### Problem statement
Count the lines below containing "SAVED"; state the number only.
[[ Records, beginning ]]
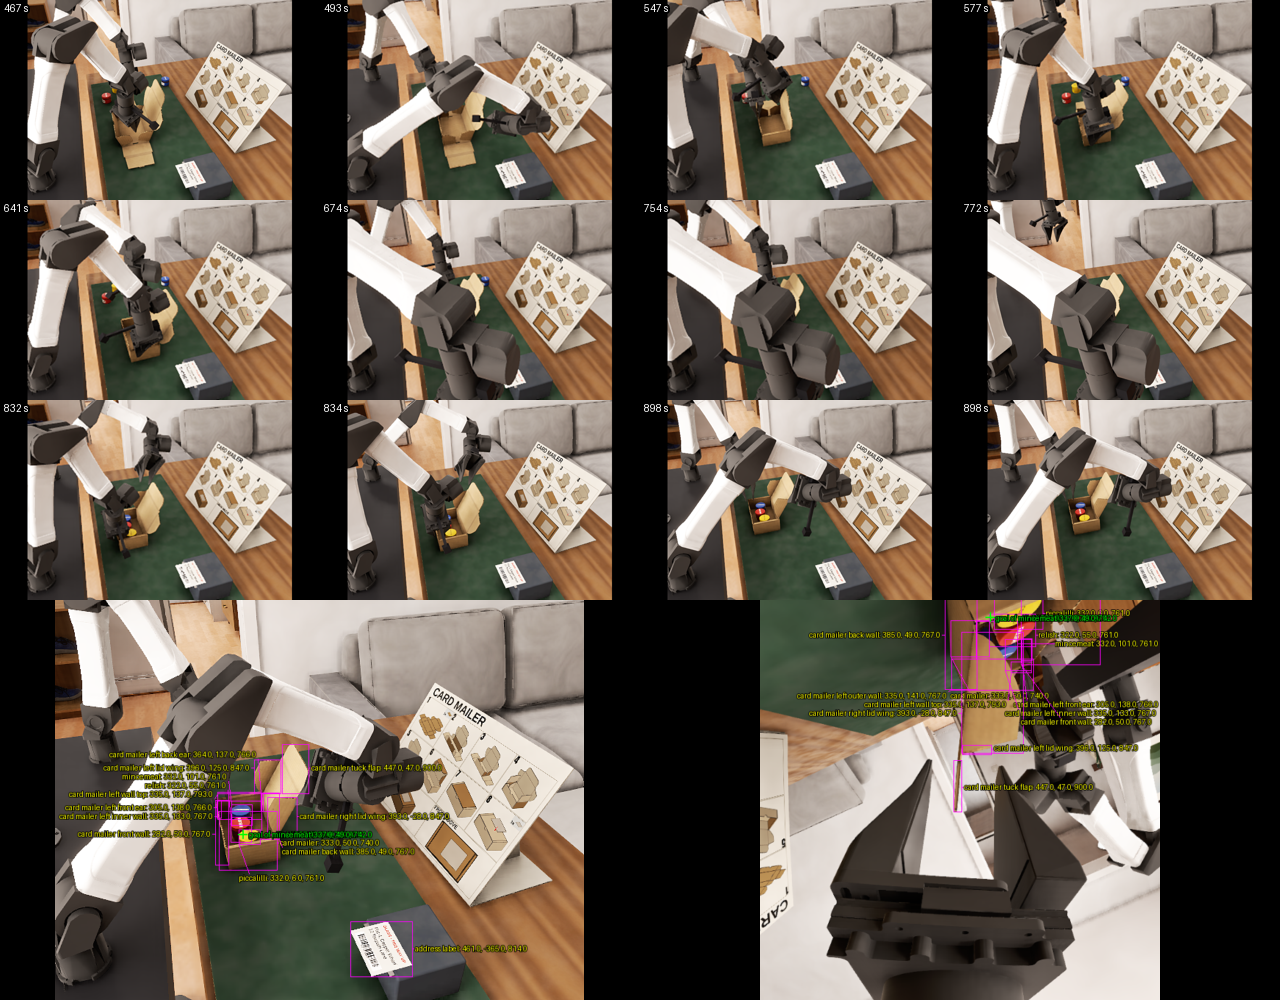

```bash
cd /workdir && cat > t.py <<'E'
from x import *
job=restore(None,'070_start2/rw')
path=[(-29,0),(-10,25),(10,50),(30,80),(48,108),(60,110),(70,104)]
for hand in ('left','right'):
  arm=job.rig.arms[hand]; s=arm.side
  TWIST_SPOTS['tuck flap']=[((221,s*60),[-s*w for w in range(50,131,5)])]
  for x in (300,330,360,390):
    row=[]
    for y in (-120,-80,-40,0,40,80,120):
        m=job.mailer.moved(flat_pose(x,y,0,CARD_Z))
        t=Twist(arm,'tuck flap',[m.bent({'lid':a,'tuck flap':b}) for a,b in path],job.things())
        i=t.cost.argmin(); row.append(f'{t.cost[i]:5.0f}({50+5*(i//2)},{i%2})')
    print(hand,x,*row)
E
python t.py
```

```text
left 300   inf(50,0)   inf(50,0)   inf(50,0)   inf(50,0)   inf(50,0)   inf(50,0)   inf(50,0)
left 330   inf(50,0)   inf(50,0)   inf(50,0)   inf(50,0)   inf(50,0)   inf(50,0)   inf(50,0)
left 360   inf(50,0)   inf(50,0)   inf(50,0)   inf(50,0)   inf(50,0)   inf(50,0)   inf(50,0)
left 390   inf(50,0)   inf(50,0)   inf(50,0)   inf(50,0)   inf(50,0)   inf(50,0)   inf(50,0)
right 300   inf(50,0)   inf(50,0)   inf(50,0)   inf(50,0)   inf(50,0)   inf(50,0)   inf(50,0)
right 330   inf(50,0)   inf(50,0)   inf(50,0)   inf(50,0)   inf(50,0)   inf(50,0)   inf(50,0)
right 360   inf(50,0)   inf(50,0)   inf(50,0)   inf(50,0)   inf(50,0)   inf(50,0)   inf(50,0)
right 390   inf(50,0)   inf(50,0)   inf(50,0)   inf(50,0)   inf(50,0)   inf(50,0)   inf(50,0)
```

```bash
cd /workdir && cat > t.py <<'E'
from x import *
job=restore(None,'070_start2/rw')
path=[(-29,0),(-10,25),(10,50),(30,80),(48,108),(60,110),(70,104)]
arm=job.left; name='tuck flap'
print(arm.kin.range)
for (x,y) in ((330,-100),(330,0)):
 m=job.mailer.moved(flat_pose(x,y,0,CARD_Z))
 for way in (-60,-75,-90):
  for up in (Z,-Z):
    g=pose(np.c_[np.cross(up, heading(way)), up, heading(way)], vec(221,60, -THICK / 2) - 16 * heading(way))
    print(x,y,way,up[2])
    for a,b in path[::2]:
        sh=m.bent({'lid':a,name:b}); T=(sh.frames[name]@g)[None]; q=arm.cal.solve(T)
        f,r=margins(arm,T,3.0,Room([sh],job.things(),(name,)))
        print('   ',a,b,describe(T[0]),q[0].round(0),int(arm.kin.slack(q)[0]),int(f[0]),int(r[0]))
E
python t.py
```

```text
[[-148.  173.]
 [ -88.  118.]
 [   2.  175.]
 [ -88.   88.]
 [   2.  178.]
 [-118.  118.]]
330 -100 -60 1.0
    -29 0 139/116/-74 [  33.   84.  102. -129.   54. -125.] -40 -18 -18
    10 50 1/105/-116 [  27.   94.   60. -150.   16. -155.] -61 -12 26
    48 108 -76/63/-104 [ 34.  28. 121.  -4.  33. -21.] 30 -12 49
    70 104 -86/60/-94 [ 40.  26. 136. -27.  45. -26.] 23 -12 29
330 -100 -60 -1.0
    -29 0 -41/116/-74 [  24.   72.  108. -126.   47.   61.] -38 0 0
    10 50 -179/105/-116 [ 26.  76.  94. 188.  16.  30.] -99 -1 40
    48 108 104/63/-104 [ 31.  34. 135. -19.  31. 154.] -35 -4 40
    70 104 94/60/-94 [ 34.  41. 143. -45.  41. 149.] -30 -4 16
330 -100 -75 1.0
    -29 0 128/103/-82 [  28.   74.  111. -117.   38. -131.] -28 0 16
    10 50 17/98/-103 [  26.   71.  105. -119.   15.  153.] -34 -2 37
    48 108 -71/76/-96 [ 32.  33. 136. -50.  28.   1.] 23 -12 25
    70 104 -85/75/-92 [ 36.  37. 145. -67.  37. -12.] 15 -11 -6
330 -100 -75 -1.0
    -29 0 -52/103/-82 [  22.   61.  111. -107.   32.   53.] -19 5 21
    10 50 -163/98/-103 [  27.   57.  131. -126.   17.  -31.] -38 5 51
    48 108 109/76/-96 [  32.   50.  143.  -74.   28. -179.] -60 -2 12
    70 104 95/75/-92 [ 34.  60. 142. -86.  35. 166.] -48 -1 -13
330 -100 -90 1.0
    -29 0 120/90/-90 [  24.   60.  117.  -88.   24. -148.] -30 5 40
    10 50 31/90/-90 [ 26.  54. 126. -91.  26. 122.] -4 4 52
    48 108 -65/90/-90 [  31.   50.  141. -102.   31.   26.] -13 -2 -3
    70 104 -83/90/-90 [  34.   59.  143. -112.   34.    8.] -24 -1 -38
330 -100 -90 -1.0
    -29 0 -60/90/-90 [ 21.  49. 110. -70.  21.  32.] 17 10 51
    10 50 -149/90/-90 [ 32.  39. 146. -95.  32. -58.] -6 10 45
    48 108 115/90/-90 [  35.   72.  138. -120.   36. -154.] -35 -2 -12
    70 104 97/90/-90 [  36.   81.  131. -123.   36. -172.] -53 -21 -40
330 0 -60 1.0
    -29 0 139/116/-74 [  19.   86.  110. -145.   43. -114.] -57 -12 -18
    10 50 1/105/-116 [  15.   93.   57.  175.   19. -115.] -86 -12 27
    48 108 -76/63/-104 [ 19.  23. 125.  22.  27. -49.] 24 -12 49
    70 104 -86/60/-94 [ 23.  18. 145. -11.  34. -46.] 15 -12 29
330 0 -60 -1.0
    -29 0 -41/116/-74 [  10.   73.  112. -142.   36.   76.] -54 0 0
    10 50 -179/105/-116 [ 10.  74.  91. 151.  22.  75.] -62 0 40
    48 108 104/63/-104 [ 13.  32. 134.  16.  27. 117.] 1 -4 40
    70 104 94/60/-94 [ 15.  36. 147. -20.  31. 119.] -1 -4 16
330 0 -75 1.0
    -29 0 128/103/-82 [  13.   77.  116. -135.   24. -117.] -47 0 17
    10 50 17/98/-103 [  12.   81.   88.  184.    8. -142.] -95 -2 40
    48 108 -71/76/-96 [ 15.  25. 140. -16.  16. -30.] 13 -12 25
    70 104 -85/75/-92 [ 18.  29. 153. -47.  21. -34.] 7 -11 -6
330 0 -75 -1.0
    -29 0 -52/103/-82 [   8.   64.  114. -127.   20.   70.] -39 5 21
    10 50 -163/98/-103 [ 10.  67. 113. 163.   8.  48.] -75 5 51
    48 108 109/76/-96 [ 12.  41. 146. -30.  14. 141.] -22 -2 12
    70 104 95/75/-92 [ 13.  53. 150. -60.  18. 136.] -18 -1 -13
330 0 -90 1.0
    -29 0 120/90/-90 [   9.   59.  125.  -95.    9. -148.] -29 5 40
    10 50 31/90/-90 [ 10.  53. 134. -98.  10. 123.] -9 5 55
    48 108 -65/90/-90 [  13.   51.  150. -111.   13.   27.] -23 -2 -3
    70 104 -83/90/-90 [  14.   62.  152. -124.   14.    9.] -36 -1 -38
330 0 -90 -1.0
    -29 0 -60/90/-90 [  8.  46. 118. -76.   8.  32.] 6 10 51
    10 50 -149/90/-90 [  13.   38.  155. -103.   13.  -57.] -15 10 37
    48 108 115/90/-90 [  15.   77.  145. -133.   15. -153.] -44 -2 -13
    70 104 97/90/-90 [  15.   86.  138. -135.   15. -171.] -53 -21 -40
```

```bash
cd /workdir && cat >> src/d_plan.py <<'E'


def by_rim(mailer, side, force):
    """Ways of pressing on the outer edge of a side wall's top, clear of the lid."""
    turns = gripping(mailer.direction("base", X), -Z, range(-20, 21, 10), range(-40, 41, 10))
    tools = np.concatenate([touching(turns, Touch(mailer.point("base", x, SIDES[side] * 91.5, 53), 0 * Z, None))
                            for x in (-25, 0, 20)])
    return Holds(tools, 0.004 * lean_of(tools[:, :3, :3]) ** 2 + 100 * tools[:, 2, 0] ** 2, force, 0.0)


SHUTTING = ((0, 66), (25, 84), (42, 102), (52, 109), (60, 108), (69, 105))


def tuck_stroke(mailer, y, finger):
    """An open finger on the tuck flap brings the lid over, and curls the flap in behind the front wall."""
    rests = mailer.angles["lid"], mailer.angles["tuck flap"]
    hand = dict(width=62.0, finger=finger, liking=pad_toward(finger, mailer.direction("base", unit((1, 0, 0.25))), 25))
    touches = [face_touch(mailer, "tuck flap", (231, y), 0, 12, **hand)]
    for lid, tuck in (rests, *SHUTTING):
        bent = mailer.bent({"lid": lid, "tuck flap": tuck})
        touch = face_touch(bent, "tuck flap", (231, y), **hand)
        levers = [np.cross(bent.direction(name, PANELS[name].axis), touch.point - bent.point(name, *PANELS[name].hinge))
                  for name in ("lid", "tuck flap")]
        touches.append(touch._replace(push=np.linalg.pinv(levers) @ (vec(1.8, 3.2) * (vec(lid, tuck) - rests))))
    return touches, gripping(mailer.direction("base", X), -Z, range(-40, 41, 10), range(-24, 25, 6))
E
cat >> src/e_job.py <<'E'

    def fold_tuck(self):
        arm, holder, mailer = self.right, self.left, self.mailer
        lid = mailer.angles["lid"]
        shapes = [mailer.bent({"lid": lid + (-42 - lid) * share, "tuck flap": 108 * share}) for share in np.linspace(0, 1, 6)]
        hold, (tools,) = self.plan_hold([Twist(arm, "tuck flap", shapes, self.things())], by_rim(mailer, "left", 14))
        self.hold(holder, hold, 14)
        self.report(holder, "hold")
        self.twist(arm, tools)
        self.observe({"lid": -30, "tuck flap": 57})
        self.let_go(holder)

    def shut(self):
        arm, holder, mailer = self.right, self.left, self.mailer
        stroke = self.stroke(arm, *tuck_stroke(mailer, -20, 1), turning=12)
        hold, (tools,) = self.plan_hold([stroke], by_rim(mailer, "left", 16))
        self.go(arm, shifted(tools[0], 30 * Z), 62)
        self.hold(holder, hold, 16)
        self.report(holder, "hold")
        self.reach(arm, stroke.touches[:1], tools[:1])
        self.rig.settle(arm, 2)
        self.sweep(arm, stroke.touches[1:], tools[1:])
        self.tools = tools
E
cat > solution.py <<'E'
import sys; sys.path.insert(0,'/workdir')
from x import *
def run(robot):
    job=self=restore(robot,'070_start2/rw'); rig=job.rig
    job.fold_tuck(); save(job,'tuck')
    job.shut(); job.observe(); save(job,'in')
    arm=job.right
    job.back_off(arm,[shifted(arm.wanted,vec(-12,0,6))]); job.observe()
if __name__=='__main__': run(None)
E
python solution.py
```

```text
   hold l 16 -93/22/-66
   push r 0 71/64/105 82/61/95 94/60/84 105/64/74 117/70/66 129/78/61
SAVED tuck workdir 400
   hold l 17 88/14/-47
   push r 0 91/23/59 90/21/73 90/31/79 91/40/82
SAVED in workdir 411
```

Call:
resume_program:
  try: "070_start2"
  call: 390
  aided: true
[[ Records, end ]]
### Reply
2